Новые негры, конечно, не доставили Рокси никаких хлопот. Хозяин тоже ничего не заметил, потому что одна из его спекуляций срывалась, и он был так весь погружен в свои афёры, что никаких детей не видел, а когда видел, замечал их едва-едва, в то время как Рокси принималась смешить их до колик, отчего они так ржали, что их лица превращались в большие дырки на голове с розовыми дёснами. А когда он уходил к себе, Рокси сразу прекращала эту забаву и дети снова приобретали человеческий облик.

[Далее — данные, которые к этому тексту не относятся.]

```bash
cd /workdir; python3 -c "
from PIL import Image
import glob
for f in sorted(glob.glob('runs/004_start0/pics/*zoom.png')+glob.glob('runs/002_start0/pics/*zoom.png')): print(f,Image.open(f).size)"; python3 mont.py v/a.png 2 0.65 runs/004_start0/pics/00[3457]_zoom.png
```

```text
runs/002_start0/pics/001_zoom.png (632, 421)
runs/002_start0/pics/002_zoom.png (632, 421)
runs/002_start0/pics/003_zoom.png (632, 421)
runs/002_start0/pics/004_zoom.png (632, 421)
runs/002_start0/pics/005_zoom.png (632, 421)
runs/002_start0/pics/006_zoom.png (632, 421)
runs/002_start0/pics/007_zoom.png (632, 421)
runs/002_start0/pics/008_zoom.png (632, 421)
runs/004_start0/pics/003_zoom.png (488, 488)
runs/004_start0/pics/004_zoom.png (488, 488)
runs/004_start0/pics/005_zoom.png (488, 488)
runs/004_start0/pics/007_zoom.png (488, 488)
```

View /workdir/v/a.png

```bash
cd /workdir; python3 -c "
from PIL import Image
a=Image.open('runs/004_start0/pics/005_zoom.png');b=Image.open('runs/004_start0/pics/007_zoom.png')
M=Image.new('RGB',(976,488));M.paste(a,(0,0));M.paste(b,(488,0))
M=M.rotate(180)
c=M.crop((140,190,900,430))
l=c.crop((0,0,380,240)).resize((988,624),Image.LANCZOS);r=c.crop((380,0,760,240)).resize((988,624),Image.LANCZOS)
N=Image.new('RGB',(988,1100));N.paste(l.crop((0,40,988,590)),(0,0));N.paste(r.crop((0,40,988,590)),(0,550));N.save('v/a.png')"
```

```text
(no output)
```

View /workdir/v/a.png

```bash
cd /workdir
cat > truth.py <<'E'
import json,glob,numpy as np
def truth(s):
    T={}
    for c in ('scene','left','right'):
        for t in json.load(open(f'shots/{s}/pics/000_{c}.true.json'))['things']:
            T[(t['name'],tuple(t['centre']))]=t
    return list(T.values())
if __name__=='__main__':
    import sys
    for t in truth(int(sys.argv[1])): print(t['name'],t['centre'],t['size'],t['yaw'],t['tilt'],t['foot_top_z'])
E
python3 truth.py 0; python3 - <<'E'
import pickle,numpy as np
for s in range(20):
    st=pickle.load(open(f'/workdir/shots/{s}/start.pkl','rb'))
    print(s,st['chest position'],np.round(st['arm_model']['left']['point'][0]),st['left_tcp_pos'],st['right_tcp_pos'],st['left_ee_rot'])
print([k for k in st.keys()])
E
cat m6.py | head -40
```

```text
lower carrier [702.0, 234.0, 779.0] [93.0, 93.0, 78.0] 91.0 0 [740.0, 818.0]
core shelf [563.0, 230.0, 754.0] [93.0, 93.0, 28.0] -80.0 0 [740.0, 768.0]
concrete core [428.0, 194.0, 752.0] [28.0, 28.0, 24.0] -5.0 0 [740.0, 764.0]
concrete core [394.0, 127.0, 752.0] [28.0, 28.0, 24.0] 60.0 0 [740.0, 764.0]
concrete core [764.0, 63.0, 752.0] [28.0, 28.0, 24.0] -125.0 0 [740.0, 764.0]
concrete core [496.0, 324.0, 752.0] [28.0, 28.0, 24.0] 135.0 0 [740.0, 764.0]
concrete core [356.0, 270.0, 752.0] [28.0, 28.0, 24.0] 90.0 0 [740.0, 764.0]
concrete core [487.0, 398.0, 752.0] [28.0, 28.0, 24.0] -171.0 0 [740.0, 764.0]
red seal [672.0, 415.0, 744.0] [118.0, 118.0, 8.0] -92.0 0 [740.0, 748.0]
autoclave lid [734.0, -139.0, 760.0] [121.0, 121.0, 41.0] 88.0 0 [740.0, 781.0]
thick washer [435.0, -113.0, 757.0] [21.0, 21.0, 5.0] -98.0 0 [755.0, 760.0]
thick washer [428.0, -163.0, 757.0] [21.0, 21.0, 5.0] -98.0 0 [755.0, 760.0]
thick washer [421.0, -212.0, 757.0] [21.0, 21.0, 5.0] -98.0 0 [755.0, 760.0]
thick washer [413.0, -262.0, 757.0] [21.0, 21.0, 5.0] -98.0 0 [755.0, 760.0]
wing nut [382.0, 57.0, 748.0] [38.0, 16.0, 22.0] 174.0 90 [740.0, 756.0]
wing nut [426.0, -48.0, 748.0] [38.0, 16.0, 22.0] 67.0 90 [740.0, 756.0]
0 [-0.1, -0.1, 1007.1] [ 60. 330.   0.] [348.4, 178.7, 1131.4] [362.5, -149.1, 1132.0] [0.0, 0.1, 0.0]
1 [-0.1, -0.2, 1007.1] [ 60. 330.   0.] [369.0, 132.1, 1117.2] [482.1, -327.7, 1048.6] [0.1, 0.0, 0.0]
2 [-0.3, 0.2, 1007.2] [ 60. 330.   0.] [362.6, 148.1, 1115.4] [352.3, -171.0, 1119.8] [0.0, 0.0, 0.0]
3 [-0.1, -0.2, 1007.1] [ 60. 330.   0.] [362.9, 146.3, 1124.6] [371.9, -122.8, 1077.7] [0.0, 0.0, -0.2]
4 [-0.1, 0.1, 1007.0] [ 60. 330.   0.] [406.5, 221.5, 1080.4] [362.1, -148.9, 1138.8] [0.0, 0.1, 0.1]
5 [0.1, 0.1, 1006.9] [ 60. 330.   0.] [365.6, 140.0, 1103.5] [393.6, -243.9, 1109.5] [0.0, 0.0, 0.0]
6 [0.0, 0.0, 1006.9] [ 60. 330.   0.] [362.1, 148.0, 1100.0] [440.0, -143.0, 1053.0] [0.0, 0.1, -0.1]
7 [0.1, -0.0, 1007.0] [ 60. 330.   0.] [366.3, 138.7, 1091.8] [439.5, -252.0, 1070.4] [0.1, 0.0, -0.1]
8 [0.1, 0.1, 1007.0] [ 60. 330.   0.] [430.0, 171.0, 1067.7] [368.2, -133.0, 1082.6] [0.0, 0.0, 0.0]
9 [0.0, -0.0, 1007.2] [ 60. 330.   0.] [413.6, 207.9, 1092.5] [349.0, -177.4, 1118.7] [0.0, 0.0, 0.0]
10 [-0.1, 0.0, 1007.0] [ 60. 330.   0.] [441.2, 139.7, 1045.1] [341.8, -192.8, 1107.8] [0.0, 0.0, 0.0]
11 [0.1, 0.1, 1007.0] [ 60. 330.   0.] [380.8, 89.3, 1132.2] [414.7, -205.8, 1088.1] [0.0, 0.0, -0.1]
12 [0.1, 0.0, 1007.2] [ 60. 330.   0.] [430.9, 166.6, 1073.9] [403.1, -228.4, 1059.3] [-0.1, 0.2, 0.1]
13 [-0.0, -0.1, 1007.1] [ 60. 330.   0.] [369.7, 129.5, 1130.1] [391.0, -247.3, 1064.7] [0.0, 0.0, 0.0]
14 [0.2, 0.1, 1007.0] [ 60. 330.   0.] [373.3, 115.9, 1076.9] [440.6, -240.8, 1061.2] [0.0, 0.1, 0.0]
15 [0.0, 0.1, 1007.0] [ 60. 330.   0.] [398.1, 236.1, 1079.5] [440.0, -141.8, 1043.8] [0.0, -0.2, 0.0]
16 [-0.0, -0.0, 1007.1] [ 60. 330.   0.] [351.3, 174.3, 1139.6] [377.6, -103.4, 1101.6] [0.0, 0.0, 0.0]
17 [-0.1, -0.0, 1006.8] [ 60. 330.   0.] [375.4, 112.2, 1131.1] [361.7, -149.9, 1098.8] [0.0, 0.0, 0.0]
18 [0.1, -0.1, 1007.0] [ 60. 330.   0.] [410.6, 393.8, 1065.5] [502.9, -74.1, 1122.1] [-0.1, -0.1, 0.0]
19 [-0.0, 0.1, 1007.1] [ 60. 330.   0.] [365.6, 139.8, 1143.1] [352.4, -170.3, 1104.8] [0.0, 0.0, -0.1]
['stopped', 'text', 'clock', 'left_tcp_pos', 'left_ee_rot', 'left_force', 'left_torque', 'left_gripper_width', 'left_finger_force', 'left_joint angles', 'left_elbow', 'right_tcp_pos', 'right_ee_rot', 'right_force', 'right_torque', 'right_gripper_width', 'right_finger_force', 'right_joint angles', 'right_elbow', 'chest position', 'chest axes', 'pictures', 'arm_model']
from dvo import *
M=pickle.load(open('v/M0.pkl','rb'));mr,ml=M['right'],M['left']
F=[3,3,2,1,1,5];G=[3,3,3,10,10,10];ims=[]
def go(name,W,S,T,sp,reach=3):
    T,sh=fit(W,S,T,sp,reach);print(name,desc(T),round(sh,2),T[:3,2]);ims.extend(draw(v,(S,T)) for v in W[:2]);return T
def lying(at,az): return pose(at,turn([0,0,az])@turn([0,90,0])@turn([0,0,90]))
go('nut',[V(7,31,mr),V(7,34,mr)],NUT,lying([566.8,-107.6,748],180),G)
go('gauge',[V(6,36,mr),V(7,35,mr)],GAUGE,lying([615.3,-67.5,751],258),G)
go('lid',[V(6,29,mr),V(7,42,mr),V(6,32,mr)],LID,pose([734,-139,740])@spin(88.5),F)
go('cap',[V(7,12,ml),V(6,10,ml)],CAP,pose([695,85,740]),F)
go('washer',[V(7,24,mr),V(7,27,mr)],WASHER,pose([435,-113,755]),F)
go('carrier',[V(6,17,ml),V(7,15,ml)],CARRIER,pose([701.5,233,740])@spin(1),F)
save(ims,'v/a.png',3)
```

Через несколько дней судьба земельной сделки стала настолько сомнительной и шаткой, что мистер Перси вместе со своим братом, судьей, отправился посмотреть, что с этим можно сделать и как спасти положение. Как обычно, это была спекуляция землёй, и она осложнялась судебным разбирательством. Мужчины отсутствовали семь недель. Прежде чем они вернулись, Рокси нанесла визит Вилсону и осталась довольна. Вилсон взял отпечатки пальцев, надписал их именами и датой – первого октября, – аккуратно убрал и спрятал их и, как ни в чём ни бывало, продолжил беседу с Рокси, которая, казалось, очень хотела, чтобы он восхитился тем, как сильно прибавили в весе и красоте малыши с тех пор, как он взял у них отпечатки пальцев месяцем ранее. Он похвалил их за то, что они стали лучше, к её удовольствию; и так как на них не было ни клякс от варенья, ни каких-либо других пятен, она все время дрожала и ужасно боялась, что в любой момент он…
Но он этого не сделал. Он ничего не обнаружил, и она, ликуя, отправилась домой, навсегда выбросив из головы малейшие опасения по этому поводу.
Глава IV
Пути подменышей
У Адама и Евы было много преимуществ, но главным из них было то, что у них не прорезывались зубы.
– Календарь Дундука Вилсона
Существует одна проблема, связанная с привидениями, очень часто возникают сомнения относительно того, какая сторона должна была стать выгодоприобретателем. В случае с «детьми, медведицами и пророком» медведи получили от этого эпизода больше реального удовлетворения, чем пророк, потому что у них были дети.
– Календарь Дундука Вилсона.
Отныне эта история должна приспособиться к переменам, которые совершила Рокси и называть настоящего наследника «Чемберс», а маленького раба – узурпатора – «Томас Бекет», сократив это последнее имя до «Том» для повседневного употребления, как это делали и окружающие его люди.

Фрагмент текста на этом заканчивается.